O.V-VIDEO


NEVERMORE
, 2018
HD Video, 3 minutes, 3 seconds, colour.

This three minute long video shows a dream of the artist, using the subjective figurative, “normal” for an oneiric reality. Nevermore is the single word the Raven repeats over and over again in Edgar Allan Poe’s eponymous gothic poem, which, in Albanian, was masterfully translated in the early twentieth century by the author and former prime minister Fan Stilian Noli.

Vorpsi’s Nevermore tells about the impossibility of the return; it is the eating away of the reality from the march of time and the approach of death. Or, put more simply, it is the inability to get back, even for a second, to what was before and simply is no more. The spine of Vorpsi’s video is based on logical dissonance, “décousu” in French, making the work difficult to translate into everyday logic. The surreal insert in the middle of the video, suffused with silent film effects such as scratches and grainy texture, highlights the dream element. The importance that the artist gives to the act of literally pulling out one’s heart translates, into a contemporary elegiac spirit, a famous Albanian saying regarding generosity: “For the guest [an Albanian offers] bread, salt and a full heart.” This ultimate act – which literally shows the transition from one world to the other – clearly indicates that the artist offers everything she has for anyone who enters her heart and soul, overcoming all sorts of ‘unreasonable’ suspicions that a contemporary ‘rational’ man may have.

The defining and succinct work of Vorpsi floats above a psychological and existential riverbed.
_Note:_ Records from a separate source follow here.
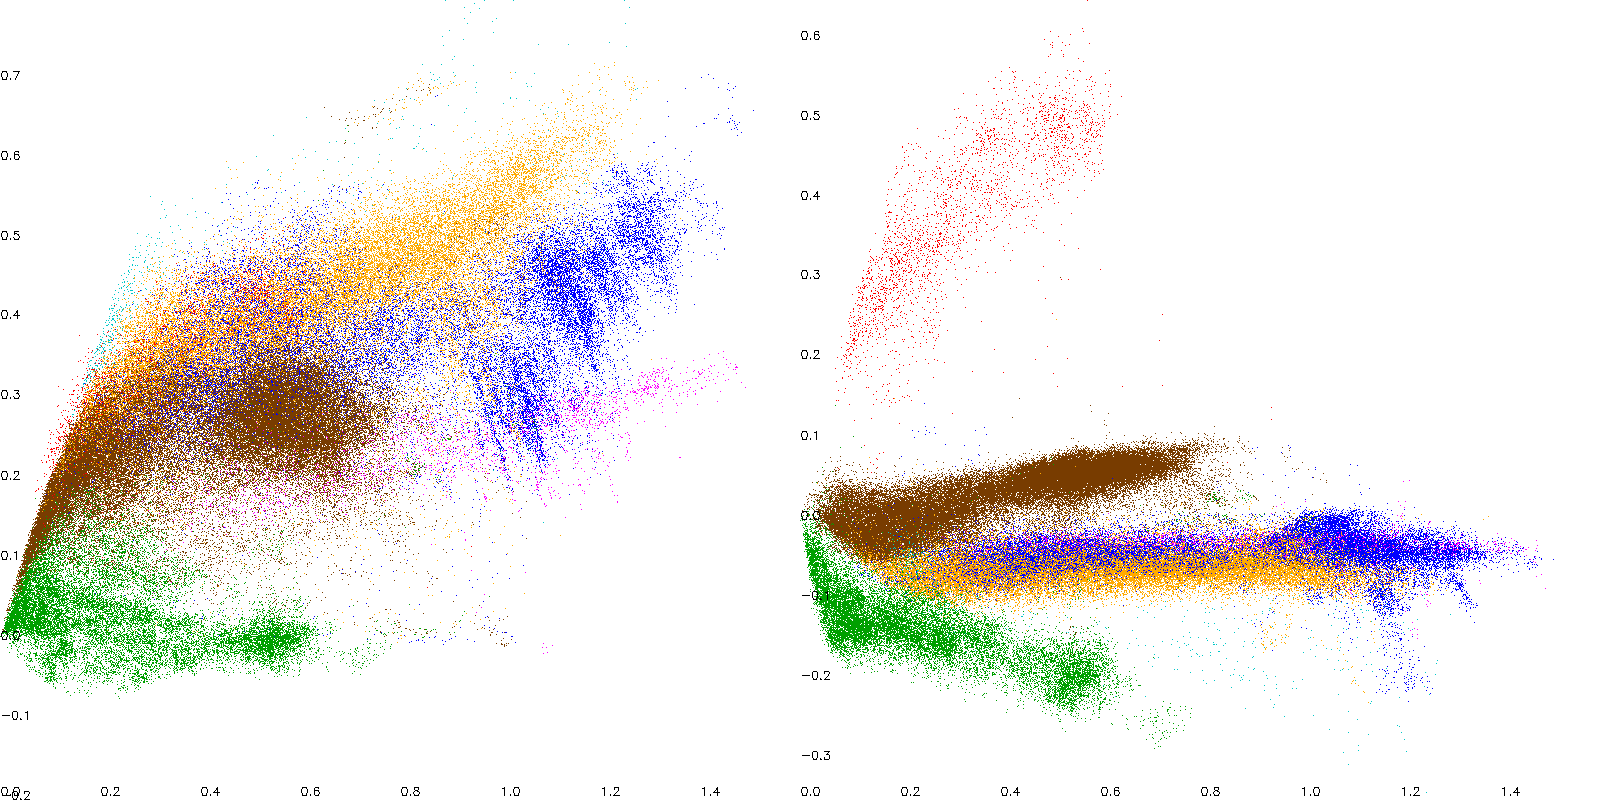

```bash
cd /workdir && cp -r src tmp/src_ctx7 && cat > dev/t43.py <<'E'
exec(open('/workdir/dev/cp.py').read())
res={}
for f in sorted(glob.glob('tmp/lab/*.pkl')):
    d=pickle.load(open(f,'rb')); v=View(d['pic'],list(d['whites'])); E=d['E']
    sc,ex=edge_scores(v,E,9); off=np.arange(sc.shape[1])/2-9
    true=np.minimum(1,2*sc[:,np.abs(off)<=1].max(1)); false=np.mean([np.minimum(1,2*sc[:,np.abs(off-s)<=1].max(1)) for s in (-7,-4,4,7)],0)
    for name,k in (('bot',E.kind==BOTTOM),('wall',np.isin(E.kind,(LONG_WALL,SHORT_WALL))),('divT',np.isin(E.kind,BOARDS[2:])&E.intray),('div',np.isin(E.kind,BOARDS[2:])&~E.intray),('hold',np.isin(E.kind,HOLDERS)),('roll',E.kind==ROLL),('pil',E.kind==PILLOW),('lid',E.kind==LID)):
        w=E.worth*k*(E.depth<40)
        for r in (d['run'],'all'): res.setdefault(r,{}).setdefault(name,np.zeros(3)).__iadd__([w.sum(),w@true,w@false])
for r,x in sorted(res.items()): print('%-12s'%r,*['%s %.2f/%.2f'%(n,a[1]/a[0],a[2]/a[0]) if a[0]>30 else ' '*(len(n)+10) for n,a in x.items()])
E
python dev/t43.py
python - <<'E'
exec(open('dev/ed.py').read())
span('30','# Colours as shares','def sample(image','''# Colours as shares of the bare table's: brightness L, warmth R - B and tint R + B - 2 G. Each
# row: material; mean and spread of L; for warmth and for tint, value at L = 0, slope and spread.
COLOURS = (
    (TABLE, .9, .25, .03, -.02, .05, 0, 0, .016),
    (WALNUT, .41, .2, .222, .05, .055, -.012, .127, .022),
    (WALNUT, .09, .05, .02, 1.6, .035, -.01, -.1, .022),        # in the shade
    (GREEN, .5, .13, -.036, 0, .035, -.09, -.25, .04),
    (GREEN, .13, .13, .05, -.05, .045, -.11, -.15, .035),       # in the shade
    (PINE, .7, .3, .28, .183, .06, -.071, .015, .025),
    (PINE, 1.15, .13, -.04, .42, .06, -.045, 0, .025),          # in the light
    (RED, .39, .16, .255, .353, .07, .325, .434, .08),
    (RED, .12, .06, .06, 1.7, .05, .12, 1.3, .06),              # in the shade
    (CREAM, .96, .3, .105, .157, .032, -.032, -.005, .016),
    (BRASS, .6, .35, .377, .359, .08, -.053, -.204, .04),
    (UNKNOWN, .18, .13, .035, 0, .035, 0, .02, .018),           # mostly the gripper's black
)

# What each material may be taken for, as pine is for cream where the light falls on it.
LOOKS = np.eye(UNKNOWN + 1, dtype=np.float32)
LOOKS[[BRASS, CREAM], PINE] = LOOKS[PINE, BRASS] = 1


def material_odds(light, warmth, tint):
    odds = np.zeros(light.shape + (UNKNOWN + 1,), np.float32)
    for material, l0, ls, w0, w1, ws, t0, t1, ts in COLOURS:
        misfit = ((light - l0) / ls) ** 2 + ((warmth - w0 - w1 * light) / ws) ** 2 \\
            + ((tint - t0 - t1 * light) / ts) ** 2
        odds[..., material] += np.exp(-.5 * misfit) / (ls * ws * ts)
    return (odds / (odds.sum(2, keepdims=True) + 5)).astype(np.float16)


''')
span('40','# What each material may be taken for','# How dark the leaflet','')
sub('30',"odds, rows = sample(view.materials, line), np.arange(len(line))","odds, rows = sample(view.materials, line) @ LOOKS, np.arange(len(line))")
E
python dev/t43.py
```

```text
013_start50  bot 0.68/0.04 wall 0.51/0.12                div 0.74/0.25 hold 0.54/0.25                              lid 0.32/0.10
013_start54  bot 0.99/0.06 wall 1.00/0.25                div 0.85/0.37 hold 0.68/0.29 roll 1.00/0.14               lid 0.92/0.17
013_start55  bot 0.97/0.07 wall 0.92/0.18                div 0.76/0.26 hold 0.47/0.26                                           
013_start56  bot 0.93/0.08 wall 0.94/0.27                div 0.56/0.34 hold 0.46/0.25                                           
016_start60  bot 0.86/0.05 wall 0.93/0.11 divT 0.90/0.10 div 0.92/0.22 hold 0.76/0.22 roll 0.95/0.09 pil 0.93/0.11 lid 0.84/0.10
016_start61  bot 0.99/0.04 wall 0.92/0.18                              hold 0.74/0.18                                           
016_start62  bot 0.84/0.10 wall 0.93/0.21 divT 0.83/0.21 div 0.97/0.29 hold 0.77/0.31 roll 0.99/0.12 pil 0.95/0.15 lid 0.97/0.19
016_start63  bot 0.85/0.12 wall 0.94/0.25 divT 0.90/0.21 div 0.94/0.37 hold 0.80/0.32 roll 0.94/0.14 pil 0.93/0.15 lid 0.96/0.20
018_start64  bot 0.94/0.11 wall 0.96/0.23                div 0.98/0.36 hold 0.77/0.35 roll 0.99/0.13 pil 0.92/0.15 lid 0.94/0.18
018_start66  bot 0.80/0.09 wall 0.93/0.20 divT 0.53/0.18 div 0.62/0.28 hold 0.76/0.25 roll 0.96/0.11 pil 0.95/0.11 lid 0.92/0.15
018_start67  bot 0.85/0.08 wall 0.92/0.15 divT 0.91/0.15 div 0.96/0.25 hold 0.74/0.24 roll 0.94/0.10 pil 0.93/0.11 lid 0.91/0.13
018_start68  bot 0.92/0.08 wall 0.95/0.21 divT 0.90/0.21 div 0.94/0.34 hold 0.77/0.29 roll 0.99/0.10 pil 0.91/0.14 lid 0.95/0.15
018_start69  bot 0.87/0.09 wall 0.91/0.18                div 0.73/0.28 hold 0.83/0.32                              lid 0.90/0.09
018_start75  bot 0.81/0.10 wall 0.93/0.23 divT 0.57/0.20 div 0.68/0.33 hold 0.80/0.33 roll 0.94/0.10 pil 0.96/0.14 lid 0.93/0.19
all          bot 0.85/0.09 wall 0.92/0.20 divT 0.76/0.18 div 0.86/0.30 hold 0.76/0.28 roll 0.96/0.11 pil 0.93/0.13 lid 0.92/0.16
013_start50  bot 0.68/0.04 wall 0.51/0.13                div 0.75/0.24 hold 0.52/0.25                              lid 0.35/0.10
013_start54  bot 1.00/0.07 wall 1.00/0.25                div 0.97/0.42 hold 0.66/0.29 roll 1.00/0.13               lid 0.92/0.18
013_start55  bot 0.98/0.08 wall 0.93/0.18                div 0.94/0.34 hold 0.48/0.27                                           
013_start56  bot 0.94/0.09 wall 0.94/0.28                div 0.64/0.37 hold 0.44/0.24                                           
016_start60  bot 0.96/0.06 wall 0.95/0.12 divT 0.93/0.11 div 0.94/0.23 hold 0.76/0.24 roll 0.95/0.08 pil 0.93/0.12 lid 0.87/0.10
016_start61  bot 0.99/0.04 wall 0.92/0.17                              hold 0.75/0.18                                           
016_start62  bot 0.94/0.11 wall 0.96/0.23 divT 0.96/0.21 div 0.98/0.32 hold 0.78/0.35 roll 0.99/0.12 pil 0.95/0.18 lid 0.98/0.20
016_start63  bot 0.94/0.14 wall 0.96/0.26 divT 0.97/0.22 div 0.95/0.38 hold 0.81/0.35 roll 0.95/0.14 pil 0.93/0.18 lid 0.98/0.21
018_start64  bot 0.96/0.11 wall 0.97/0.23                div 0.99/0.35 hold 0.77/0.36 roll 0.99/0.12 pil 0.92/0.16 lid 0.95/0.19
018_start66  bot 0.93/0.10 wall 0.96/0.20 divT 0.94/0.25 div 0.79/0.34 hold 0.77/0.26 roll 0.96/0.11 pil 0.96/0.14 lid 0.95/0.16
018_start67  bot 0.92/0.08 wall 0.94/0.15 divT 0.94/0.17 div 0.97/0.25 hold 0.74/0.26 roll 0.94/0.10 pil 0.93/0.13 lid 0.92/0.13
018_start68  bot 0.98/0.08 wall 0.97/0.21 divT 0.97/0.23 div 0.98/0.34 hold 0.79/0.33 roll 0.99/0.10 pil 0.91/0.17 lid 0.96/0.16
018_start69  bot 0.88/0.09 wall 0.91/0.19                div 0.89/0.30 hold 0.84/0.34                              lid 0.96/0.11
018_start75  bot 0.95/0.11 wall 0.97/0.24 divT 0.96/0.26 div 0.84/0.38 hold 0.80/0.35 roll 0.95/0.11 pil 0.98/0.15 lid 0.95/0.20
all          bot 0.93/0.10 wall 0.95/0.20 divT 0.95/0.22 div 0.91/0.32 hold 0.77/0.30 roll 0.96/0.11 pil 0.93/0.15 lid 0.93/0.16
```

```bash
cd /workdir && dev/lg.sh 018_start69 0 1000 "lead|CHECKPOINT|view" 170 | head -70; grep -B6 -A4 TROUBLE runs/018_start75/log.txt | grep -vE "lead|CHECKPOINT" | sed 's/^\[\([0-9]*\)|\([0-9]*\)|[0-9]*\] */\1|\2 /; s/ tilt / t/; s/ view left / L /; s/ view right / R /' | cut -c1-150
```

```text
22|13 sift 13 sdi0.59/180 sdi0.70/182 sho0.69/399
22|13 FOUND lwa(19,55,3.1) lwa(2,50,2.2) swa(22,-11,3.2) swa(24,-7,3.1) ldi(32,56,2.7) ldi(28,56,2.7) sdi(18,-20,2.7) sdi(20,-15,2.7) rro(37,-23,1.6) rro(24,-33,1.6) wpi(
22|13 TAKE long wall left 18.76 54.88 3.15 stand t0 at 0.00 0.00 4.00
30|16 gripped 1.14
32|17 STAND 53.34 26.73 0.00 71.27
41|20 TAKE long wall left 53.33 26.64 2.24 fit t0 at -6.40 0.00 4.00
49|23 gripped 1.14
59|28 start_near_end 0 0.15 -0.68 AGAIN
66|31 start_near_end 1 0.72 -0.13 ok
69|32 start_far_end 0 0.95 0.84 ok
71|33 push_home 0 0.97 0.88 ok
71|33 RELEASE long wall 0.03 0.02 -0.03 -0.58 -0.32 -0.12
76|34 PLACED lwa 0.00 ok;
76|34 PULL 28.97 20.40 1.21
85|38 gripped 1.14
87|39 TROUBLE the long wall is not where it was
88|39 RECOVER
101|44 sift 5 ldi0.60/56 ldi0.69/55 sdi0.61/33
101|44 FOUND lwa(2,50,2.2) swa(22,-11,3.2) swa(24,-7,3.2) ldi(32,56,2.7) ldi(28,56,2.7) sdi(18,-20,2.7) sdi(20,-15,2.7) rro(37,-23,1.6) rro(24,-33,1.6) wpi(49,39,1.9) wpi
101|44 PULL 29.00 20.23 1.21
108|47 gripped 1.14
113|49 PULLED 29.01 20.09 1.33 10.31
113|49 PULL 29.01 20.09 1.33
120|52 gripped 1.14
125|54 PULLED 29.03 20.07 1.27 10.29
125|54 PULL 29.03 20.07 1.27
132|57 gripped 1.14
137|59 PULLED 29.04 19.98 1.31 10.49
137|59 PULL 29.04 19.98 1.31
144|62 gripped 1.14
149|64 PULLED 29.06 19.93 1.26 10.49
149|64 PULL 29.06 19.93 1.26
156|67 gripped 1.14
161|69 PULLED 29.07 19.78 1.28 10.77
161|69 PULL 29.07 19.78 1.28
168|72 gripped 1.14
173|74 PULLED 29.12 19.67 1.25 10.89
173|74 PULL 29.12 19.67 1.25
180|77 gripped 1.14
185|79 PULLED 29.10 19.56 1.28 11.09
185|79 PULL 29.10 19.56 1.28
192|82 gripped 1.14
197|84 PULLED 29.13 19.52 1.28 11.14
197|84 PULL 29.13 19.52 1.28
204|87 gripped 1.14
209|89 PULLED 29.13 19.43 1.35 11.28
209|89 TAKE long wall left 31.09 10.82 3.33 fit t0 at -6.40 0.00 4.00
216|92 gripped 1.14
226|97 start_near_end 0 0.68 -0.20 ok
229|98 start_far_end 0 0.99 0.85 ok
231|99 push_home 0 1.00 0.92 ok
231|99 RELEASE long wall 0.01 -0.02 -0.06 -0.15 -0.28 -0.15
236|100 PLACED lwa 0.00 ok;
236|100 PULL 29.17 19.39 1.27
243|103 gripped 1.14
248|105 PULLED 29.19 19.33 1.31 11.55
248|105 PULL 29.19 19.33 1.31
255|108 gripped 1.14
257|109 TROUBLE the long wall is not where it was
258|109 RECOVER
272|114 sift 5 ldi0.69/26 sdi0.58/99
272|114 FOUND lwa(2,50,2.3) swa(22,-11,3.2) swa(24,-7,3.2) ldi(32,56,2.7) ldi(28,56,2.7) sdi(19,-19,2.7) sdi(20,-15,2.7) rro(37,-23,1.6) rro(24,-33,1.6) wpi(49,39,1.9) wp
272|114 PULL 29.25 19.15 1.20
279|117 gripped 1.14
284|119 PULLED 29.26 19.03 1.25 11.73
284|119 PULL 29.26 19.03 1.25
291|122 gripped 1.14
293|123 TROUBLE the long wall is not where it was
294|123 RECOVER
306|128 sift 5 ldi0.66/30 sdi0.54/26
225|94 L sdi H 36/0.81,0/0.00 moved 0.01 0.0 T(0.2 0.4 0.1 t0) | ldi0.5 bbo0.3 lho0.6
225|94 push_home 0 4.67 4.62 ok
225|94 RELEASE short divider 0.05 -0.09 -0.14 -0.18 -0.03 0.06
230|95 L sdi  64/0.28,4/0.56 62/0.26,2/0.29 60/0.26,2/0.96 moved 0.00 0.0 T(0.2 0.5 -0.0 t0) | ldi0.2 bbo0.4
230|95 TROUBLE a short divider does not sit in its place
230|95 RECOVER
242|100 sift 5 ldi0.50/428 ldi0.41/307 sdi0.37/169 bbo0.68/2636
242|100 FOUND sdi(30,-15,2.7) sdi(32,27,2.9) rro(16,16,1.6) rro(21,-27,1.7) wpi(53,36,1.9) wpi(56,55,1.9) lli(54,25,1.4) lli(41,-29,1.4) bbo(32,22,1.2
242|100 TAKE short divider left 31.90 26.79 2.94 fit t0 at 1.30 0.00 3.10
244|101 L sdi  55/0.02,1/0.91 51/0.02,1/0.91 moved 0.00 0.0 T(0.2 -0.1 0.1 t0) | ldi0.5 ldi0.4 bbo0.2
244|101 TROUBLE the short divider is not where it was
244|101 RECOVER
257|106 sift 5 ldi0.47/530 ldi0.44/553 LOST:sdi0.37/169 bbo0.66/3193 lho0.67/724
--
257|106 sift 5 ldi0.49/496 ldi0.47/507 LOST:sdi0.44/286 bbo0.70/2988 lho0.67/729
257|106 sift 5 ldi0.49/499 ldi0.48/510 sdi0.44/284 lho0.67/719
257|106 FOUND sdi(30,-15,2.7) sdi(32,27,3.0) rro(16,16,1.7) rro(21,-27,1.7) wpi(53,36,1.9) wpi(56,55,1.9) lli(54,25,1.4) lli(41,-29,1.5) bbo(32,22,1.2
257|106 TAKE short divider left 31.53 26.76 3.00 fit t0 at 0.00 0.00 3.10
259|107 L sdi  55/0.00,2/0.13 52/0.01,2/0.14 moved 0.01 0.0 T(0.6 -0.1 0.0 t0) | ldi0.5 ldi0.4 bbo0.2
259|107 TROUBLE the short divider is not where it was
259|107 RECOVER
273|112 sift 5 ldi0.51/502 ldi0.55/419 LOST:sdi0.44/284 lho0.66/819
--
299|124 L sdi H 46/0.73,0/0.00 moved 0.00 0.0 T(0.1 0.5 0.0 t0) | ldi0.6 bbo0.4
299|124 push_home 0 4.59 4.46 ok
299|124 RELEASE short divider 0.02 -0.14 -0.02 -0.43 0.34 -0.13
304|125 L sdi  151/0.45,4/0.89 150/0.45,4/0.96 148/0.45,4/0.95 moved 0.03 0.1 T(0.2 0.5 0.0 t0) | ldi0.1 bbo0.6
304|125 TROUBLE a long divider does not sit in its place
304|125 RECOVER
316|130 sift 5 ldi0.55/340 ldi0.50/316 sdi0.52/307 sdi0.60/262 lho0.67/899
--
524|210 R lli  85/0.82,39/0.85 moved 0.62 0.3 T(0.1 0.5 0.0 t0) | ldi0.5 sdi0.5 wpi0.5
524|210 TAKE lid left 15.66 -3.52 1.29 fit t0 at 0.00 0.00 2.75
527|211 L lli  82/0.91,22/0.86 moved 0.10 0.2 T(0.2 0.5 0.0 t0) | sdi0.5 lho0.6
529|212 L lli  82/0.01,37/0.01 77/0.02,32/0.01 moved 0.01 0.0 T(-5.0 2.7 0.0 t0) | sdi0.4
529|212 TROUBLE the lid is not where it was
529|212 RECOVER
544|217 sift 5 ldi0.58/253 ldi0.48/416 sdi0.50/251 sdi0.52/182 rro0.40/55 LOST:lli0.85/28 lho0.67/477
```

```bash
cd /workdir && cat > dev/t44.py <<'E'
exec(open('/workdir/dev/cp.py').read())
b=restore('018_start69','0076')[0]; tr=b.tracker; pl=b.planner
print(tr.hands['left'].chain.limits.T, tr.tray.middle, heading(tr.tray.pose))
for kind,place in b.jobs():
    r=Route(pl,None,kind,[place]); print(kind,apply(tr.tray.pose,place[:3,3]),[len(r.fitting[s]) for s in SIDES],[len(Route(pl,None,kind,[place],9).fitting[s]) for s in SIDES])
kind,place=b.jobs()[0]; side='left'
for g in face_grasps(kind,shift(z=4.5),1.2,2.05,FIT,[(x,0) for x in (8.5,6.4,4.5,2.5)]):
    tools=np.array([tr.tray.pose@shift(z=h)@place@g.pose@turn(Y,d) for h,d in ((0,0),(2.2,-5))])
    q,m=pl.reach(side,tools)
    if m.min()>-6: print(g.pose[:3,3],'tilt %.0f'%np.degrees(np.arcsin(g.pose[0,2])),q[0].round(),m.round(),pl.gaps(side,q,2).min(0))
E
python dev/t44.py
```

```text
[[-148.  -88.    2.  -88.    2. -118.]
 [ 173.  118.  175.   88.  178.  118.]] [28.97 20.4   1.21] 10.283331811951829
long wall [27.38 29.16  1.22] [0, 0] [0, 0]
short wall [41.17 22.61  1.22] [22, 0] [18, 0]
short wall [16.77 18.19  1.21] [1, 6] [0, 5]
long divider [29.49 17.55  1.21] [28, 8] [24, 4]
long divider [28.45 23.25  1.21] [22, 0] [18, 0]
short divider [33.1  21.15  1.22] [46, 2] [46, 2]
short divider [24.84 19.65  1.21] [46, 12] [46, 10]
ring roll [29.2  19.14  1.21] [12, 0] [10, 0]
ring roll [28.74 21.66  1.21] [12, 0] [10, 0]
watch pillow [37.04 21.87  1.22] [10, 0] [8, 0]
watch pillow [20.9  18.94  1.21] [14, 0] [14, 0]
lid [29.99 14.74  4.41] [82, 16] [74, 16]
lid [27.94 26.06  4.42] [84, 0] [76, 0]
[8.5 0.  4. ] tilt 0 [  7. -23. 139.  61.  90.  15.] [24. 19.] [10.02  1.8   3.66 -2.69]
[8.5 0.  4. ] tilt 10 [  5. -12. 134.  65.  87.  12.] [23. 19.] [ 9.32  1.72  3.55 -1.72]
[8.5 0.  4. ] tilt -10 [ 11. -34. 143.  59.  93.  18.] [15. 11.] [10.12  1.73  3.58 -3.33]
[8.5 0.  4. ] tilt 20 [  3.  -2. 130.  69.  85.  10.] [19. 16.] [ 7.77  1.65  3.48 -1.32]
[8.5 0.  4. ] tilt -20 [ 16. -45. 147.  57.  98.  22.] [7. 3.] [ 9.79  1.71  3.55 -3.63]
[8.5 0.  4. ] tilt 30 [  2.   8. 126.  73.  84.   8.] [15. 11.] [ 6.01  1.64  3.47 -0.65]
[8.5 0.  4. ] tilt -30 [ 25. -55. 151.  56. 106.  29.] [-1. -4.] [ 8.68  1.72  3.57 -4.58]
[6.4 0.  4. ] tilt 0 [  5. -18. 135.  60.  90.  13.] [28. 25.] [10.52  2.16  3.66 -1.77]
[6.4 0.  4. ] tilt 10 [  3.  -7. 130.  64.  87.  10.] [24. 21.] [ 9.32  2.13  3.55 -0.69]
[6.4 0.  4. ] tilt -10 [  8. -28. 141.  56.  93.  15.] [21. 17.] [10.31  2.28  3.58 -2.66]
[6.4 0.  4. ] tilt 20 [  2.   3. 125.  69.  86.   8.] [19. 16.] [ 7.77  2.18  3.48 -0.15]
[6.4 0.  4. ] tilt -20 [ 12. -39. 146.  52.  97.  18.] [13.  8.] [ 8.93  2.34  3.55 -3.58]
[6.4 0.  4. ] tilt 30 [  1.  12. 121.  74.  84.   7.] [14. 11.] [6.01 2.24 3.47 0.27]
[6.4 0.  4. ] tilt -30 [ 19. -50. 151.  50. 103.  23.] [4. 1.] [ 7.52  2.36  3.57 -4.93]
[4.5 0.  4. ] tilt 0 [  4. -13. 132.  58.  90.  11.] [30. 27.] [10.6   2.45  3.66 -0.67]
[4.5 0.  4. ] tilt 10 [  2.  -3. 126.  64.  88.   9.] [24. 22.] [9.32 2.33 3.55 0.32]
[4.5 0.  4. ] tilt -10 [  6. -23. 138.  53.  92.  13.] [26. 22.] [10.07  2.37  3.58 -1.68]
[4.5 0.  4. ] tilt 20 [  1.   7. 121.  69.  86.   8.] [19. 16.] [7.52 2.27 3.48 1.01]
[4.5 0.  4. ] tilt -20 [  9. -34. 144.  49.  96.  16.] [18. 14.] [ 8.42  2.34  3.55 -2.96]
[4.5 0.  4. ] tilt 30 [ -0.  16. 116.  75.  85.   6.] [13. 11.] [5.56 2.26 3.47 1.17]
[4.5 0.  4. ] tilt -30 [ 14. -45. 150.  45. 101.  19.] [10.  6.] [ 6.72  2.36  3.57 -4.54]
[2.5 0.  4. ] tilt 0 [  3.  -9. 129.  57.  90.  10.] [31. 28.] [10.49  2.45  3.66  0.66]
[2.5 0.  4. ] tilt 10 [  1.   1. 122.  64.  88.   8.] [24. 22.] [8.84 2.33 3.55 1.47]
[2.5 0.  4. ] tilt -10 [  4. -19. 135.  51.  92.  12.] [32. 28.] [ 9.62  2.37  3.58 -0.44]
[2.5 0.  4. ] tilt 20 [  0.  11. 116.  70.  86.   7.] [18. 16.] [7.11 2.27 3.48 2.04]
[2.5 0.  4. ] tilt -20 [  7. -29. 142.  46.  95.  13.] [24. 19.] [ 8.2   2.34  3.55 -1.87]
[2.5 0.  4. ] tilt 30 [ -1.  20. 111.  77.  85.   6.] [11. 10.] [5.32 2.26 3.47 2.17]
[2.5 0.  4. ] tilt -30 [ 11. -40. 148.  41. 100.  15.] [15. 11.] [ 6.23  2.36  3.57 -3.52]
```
This can be read in a personal way – a free association about the impossibility of controlling human relationships and the difficulty of interpreting personal and surreal stories of other human beings.

The work’s intensity, loneliness and laconism, recalls the similar obsession and complex relationship between an artist and his muse found in Ernesto Sabato’s classic existential novel The Tunnel (1948), or in David Lynch’s intoxicating gothic neo-noir Eraserhead (1977).